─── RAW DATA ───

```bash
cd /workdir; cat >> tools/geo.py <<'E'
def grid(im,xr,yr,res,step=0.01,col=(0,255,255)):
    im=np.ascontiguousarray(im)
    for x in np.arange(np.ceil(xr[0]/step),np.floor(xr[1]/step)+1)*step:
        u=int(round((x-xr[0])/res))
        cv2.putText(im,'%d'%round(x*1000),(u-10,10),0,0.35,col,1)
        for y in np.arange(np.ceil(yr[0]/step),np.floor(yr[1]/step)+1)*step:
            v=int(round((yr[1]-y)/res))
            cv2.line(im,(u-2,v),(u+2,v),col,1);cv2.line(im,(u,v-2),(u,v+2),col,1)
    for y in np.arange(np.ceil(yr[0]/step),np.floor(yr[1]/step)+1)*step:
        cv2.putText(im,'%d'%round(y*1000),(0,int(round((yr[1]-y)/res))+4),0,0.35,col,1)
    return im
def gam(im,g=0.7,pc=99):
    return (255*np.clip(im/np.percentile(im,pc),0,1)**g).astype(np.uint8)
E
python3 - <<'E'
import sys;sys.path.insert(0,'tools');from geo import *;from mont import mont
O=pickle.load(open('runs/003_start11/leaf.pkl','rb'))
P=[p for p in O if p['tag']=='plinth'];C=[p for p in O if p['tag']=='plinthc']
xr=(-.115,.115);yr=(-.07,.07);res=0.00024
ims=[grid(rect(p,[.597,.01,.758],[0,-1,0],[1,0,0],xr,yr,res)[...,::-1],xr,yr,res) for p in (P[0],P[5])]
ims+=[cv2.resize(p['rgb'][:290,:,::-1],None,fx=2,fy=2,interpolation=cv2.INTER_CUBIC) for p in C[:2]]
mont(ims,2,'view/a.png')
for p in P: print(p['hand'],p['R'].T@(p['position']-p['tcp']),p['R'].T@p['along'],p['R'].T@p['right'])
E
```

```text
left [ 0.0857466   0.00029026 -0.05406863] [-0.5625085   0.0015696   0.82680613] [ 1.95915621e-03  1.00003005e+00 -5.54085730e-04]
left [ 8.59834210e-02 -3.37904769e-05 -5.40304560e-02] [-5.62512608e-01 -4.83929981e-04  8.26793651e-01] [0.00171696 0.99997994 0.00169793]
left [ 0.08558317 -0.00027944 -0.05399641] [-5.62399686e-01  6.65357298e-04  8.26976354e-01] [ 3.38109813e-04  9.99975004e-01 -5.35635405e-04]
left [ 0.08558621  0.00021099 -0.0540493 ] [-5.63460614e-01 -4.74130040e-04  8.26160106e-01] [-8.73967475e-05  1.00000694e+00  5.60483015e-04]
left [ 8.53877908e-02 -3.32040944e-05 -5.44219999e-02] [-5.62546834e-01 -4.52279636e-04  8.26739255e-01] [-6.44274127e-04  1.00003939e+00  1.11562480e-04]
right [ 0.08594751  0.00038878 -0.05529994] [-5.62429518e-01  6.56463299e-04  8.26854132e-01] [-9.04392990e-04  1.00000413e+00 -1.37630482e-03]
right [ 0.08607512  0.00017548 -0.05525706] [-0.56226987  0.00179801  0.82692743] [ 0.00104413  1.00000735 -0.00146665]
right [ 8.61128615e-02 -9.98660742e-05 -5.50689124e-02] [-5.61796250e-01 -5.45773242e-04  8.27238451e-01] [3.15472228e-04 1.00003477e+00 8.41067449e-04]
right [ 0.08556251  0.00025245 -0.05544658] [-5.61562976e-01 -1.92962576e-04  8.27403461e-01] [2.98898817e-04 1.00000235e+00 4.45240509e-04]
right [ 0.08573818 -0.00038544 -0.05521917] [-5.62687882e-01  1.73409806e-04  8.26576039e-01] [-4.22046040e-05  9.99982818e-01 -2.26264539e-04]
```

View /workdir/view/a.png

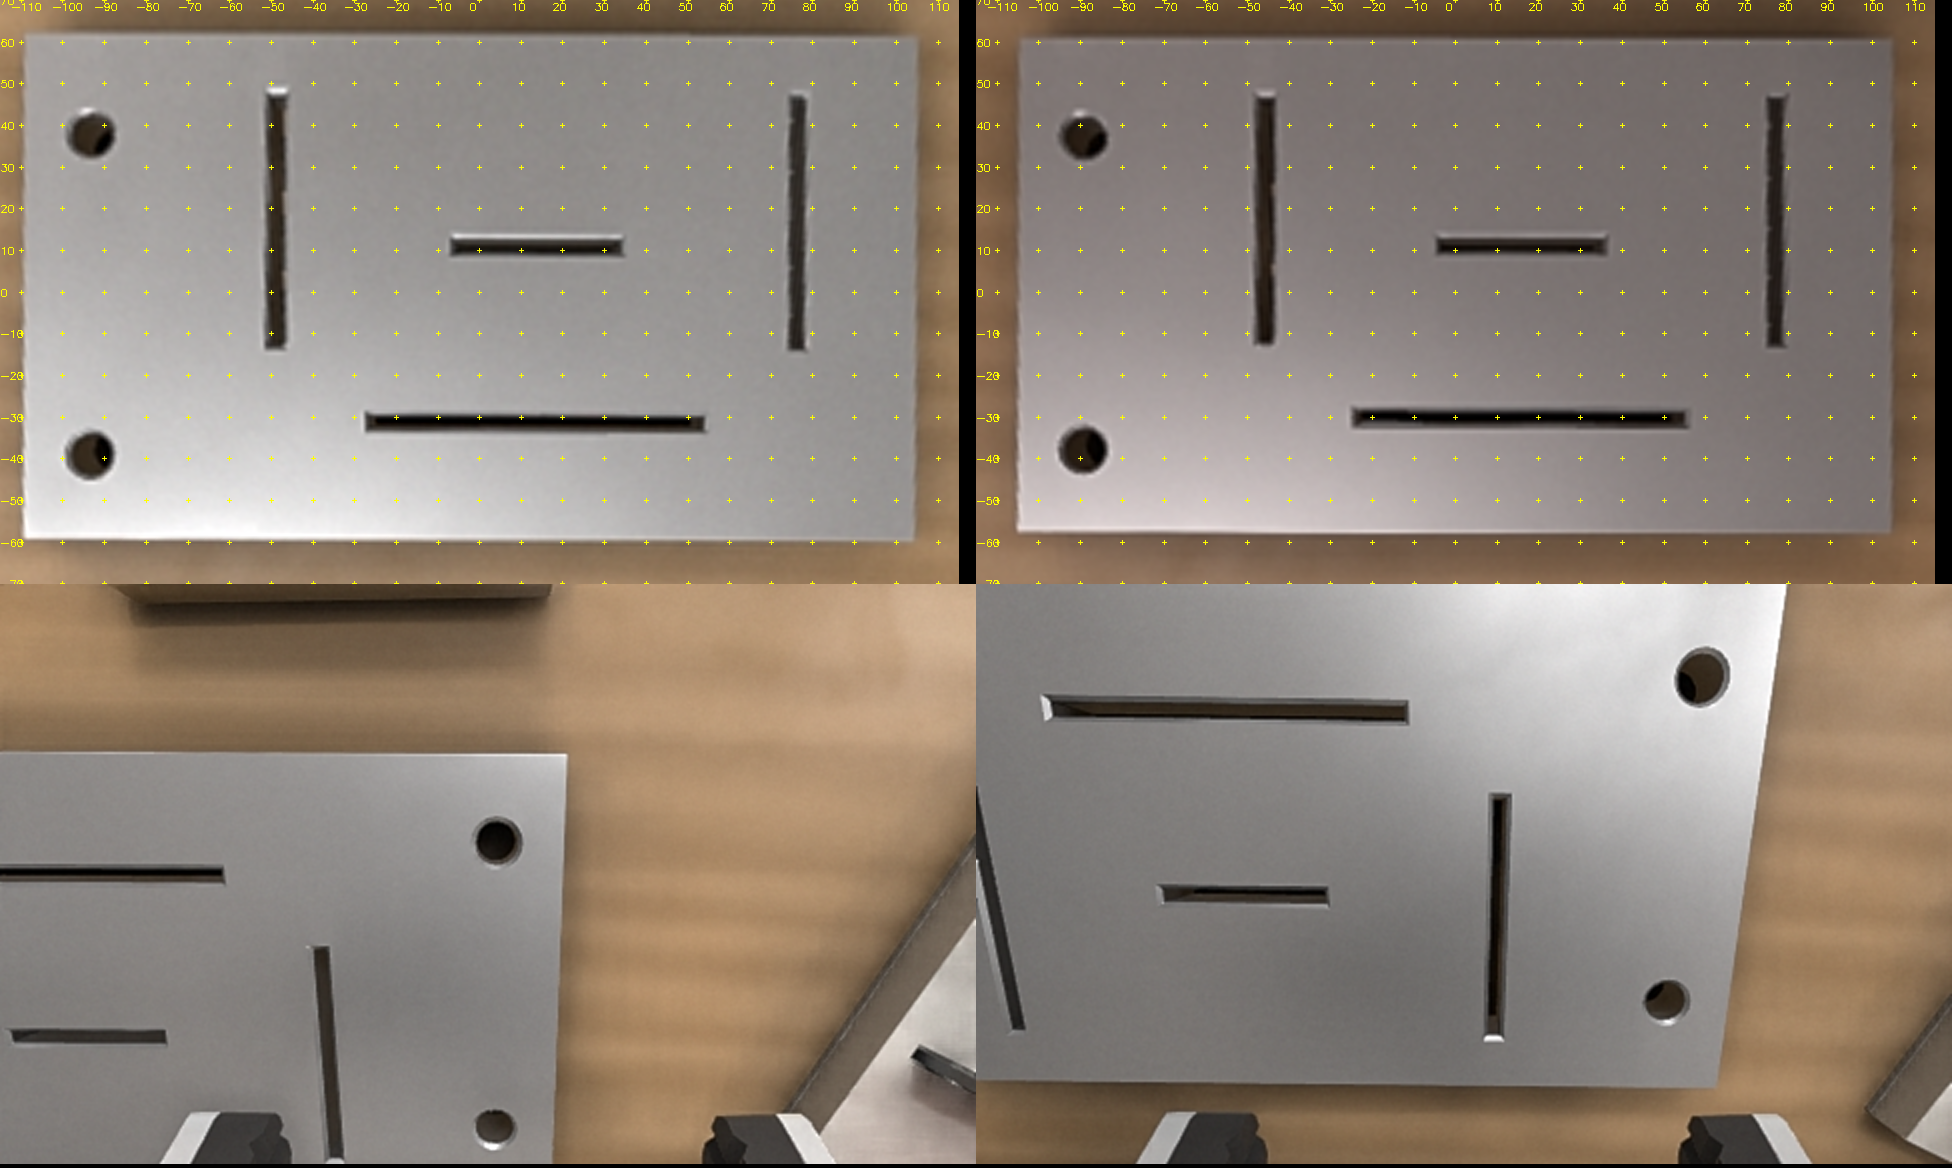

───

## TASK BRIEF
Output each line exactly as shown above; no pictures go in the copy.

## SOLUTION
```bash
cd /workdir; cat >> tools/geo.py <<'E'
def grid(im,xr,yr,res,step=0.01,col=(0,255,255)):
    im=np.ascontiguousarray(im)
    for x in np.arange(np.ceil(xr[0]/step),np.floor(xr[1]/step)+1)*step:
        u=int(round((x-xr[0])/res))
        cv2.putText(im,'%d'%round(x*1000),(u-10,10),0,0.35,col,1)
        for y in np.arange(np.ceil(yr[0]/step),np.floor(yr[1]/step)+1)*step:
            v=int(round((yr[1]-y)/res))
            cv2.line(im,(u-2,v),(u+2,v),col,1);cv2.line(im,(u,v-2),(u,v+2),col,1)
    for y in np.arange(np.ceil(yr[0]/step),np.floor(yr[1]/step)+1)*step:
        cv2.putText(im,'%d'%round(y*1000),(0,int(round((yr[1]-y)/res))+4),0,0.35,col,1)
    return im
def gam(im,g=0.7,pc=99):
    return (255*np.clip(im/np.percentile(im,pc),0,1)**g).astype(np.uint8)
E
python3 - <<'E'
import sys;sys.path.insert(0,'tools');from geo import *;from mont import mont
O=pickle.load(open('runs/003_start11/leaf.pkl','rb'))
P=[p for p in O if p['tag']=='plinth'];C=[p for p in O if p['tag']=='plinthc']
xr=(-.115,.115);yr=(-.07,.07);res=0.00024
ims=[grid(rect(p,[.597,.01,.758],[0,-1,0],[1,0,0],xr,yr,res)[...,::-1],xr,yr,res) for p in (P[0],P[5])]
ims+=[cv2.resize(p['rgb'][:290,:,::-1],None,fx=2,fy=2,interpolation=cv2.INTER_CUBIC) for p in C[:2]]
mont(ims,2,'view/a.png')
for p in P: print(p['hand'],p['R'].T@(p['position']-p['tcp']),p['R'].T@p['along'],p['R'].T@p['right'])
E
```

```text
left [ 0.0857466   0.00029026 -0.05406863] [-0.5625085   0.0015696   0.82680613] [ 1.95915621e-03  1.00003005e+00 -5.54085730e-04]
left [ 8.59834210e-02 -3.37904769e-05 -5.40304560e-02] [-5.62512608e-01 -4.83929981e-04  8.26793651e-01] [0.00171696 0.99997994 0.00169793]
left [ 0.08558317 -0.00027944 -0.05399641] [-5.62399686e-01  6.65357298e-04  8.26976354e-01] [ 3.38109813e-04  9.99975004e-01 -5.35635405e-04]
left [ 0.08558621  0.00021099 -0.0540493 ] [-5.63460614e-01 -4.74130040e-04  8.26160106e-01] [-8.73967475e-05  1.00000694e+00  5.60483015e-04]
left [ 8.53877908e-02 -3.32040944e-05 -5.44219999e-02] [-5.62546834e-01 -4.52279636e-04  8.26739255e-01] [-6.44274127e-04  1.00003939e+00  1.11562480e-04]
right [ 0.08594751  0.00038878 -0.05529994] [-5.62429518e-01  6.56463299e-04  8.26854132e-01] [-9.04392990e-04  1.00000413e+00 -1.37630482e-03]
right [ 0.08607512  0.00017548 -0.05525706] [-0.56226987  0.00179801  0.82692743] [ 0.00104413  1.00000735 -0.00146665]
right [ 8.61128615e-02 -9.98660742e-05 -5.50689124e-02] [-5.61796250e-01 -5.45773242e-04  8.27238451e-01] [3.15472228e-04 1.00003477e+00 8.41067449e-04]
right [ 0.08556251  0.00025245 -0.05544658] [-5.61562976e-01 -1.92962576e-04  8.27403461e-01] [2.98898817e-04 1.00000235e+00 4.45240509e-04]
right [ 0.08573818 -0.00038544 -0.05521917] [-5.62687882e-01  1.73409806e-04  8.26576039e-01] [-4.22046040e-05  9.99982818e-01 -2.26264539e-04]
```

View /workdir/view/a.png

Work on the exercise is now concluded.